Al terz jur devant versprer
Parvindrent a un braz de mer.
L’enfer la nument el païs ;
De l’autre part est Munt Felis.
(ms. V, v. 1051-1053)
Au tierc jor, devant l’avesprer,
Parvinrent a un brac de mer ;
L’Enfer le noment el païs.
De l’autre part fu Monfelis.
(ms. A, v. 1500-1503)
26La traversée de l’Enfer pour atteindre le Mont Félix au troisième jour donne à l’odyssée de Floire des allures de catabase que vient renforcer le contexte propre au manuscrit A, où l’épisode de Barbarin a donné lieu à la description d’une statue merveilleuse qui joue à la harpe le lai d’Orphée (v. 863). Par-delà le jeu subtil des allusions intertextuelles, la trame du récit invite assez naturellement à penser le voyage de Floire en termes orphiques, d’autant que le cénotaphe de Blancheflor est à l’origine de cette expédition qui se présente clairement en substitution à la volonté de Floire de rejoindre Blancheflor « en Champ Fluri » (V, v. 539 ; A, v. 792 ; B, v. 789).
27Les différentes traversées et l’errance maritime définissent ainsi l’histoire des amants35 dans le résumé qu’en donne Floire lui-même à la cour de l’émir :
Le duel qu’il fist lor a conté,
Com il issi de son regné
Por Blanceflor s’amie querre,
Son oirre par mer et par terre.
(A, v. 3089-3092 ; B, v. 2842-2845)
28Le récit se définit ainsi autour de la quête et de l’errance, une errance toutefois aussi bien maritime que terrestre et qui recèle en fait, comme l’a bien montré Huguette Legros, un itinéraire personnel où le chevalier se définit dans la quête de sa Dame36 et, pourrait-on ajouter, dans une dynamique particulière qui est celle de la conversion, puisque le jeune Sarrasin finira par épouser Blancheflor… et la foi chrétienne.
29Par ailleurs, l’étude des variantes dans les deux rédactions de la première version et la comparaison avec la seconde version, rédigée à la toute fin du xiie siècle, révèle aussi des tensions subtiles, mais sensibles, entre mondes marin et chevaleresque. Ainsi, au moment du départ de Floire pour Montoire, première séparation des enfants et rupture importante dans l’organisation narrative, le texte du fragment du Vatican (suivi par les manuscrits A et C) ne donne pas de précision sur le mode de transport du jeune homme :
Li reis sun chambrelanc demeine
Li ad chargé et grant cunrei
Tel cum astut a filz de rei.
(V, v. 192-194 ; A/C, v. 358-360)
30On peut déjà supposer que le jeune homme part à cheval, puisqu’il n’est fait mention explicitement ni de bateau ni de traversée et qu’il arrive directement au château, sans qu’il soit jamais question de port37.

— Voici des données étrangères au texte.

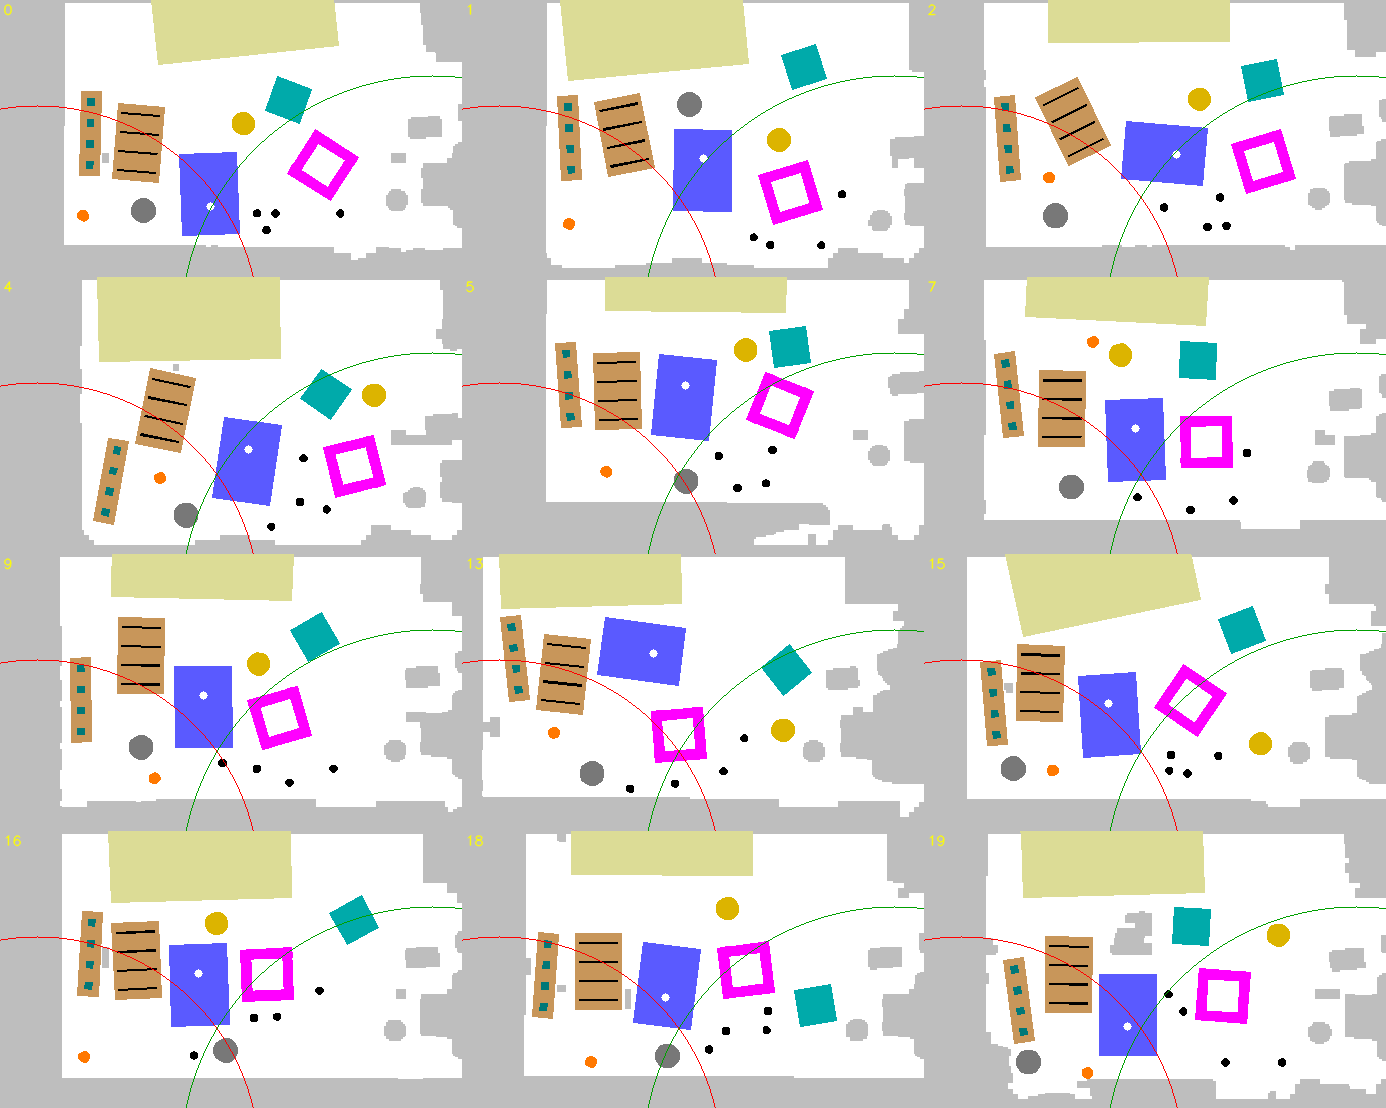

31Le choix du verbe charger est néanmoins équivoque dans ce texte où il apparaît plus d’une fois associé à la cargaison des navires38. Le manuscrit B entreprend cependant de lever toute ambiguïté en modifiant le passage par l’ajout d’un vers qu’il est le seul à donner :
Dist li, face metre sa sele.
(B, v. 358)
32La précision du manuscrit B, comme les références aux chevaux qui accompagnent pratiquement chaque description de la préparation des navires, est symptomatique du glissement qui se produit du roman maritime au roman chevaleresque.
33Cette dynamique est encore plus nette quand Floire décide de s’embarquer pour Babylone en quête de Blancheflor. Contre toute attente, Floire demande au roi de lui donner sept sommiers là où l’on attendrait plutôt un navire équipé. La seconde version corrige d’ailleurs cette apparente contradiction en exigeant plutôt du roi qu’il lui donne une nef (seconde version, v. 1750). Dans la première version, le don par le roi d’un palefroi mi-parti apparaît surtout comme un prétexte à une description détaillée qui court sur plus de trente-six vers, offrant là un autre des morceaux de bravoure dont ce roman a le secret.
34En traitant sur le mode de l’ekphrasis la description de la monture et du harnais, l’auteur de la première version donne en fait un contrepoint à l’ekphrasis qui précédait l’embarquement de Blancheflor sur le navire des pirates : la description de la coupe troyenne où, significativement, était illustré le rapt d’Hélène par Paris, le romancier revenant deux fois sur le cadre maritime de cet enlèvement, prétexte à la poursuite navale de Ménélas et à la guerre de Troie39. Avec la description du cénotaphe, la première partie du roman construit un équilibre parfait autour d’une trilogie descriptive. Le cénotaphe, miroir du roman où l’union des amants est représentée deux fois, en « ymages » mobiles puis en « letres de fin or40 » (v. 664), est au cœur de ce triptyque, séparant l’ekphrasis maritime de Blancheflor (la description de la coupe troyenne) et celle, équestre, de Floire (la description du palefroi mi-parti).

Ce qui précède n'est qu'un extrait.